Cashing in on Business Opportunities
SRDC 2010
The Cashing in on Business Opportunities Curriculum is designed to be used by educators who work with home-based and micro-businesses. The curriculum is comprehensive, covering a wide array of topics of interest to current or potential business owners. Each chapter follows a basic format consisting of a leader's guide, (with goals and objectives, a narrative, and handouts).
Preparing For the Future: A Guide to Community Based Planning
SRDC 2009
Gene L. Theodori, Sam Houston State University
Across the nation, the desire for rural and small town community and economic development stakeholders to solve local problems and reduce socioeconomic disparities is increasingly recognized by state policymakers, local elected officials and citizens. Moreover, the need to attract and retain sufficient levels of human capital in rural areas to improve the overall quality of life is often a major priority for many communities. In the southern United States, county Extension agents (hereafter referred to as CEAs), particularly those located in nonmetropolitan counties, are increasingly being called upon to provide leadership for community and economic development efforts.
Improving Board and Organizational Effectiveness: Nonprofit Organization Board and Staff Training for Nonprofit and Faith-Based Organizations
SRDC 2002
Christopher M. Sieverdes, Clemson University
Erin P. Hardwick, South Carolina Association of Nonprofit Organizations
This nonprofit board and staff training curriculum was designed to show the best practices for operating nonprofit and voluntary organizations efficiently and effectively in a changing society.

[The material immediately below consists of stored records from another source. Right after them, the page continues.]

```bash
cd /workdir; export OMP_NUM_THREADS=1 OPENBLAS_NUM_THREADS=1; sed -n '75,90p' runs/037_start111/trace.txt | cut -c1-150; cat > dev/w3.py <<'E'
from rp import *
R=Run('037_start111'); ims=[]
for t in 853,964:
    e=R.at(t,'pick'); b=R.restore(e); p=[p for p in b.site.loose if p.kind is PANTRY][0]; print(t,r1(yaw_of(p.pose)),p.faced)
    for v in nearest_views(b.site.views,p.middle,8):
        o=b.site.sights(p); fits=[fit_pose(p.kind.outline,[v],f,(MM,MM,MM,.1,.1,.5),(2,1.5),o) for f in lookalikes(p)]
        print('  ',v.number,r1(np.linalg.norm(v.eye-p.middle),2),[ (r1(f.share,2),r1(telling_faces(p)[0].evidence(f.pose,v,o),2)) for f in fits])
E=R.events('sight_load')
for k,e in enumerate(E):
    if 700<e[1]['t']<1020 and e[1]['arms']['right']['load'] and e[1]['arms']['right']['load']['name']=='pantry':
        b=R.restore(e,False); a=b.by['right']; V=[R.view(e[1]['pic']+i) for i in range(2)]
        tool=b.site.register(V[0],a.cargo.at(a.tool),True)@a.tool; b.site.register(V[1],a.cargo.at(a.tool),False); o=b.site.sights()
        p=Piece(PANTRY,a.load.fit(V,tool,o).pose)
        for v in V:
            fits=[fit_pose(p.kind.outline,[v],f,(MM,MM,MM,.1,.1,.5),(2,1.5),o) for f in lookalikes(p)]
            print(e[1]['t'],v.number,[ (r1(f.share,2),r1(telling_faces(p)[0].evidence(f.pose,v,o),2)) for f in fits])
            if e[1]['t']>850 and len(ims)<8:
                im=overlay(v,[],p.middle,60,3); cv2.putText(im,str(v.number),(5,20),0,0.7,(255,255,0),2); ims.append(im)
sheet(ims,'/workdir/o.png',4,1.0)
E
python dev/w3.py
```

Mapping the Assets of Your Community: A Key Component for Building Local Capacity
SRDC Series #227, June 2002
In this material, a procedure for mapping the assets of a community is described. The approach is one that has been developed by John P. Kretzmann and John L. McKnight in their book, Building Communities From the Inside Out: A Path Toward Finding and Mobilizing a Community’s Assets. It is a process that can be used in any community, and offers an effective strategy for involving a variety of people and organizations in helping bring about improvements in a communities.While this document embraces many of the key concepts advanced in the Kretzmann and McKnight volume, we seek to extend their work in two important ways. First, we offer a creative strategy for uncovering the pool of individuals who have the ingredients for taking on greater community leadership responsibilities. Second, we discuss the role that community asset mapping can play in promoting the type of community development that is concerned with engaging local people in community enhancement efforts.
Turning Lemons into Lemonade: Public Conflict Resolution
SRDC Series #221
Ronald J. Hustedde, University of Kentucky
Steve Smutko, North Carolina State University
Jarad J. Kapsa, Universtiy of Kentucky
This manual is a train-the-trainers tool. It is designed to be taught and used primarily by Extension educators, community officials, and citizen leaders. The basic goal of the manual is to give workshop participants the applicable knowledge and skills to help teach others how to identify, understand, manage, and when possible and desirable, to resolve conflicts within their own communities. The materials that follow and the training sessions themselves are resources and guides. It is not our intention for Lemonade to be taken as a map on how to educate people to deal with conflict. These are concepts and skills that training participants can adapt to meet the needs of their constituency. Just as every community faces unique conflicts, so must the precise manner in which we confront and deal with conflict be of its own design. We hope you leave this training with (at least) two things: Different ways for understanding the sources and forms of conflict; and Concrete skills for addressing it.
Community Choices: Public Policy Education Program
SRDC Series #214
Lionel J. Beaulieu, Southern Rural Development Center
Kenneth Bolton Jr., Southeastern Louisiana University
The Community Choices program is designed to engage communities in a systematic assessment of the linkages between its human resource attributes and its economic development opportunities. Purpose and Objectives:
- Produce concrete results at the local community level.
- Engage local community residents in a dialogue and assessment of the linkages between economic development opportunities and the human capital attributes of their community.
- Strengthen residents' understanding of the complex set of policy issues associated with human capital resources and economic development options.
- Provide a forum for exploring alternative strategies for dealing with these issues.
- Clarify potential impacts associated with these policy issues.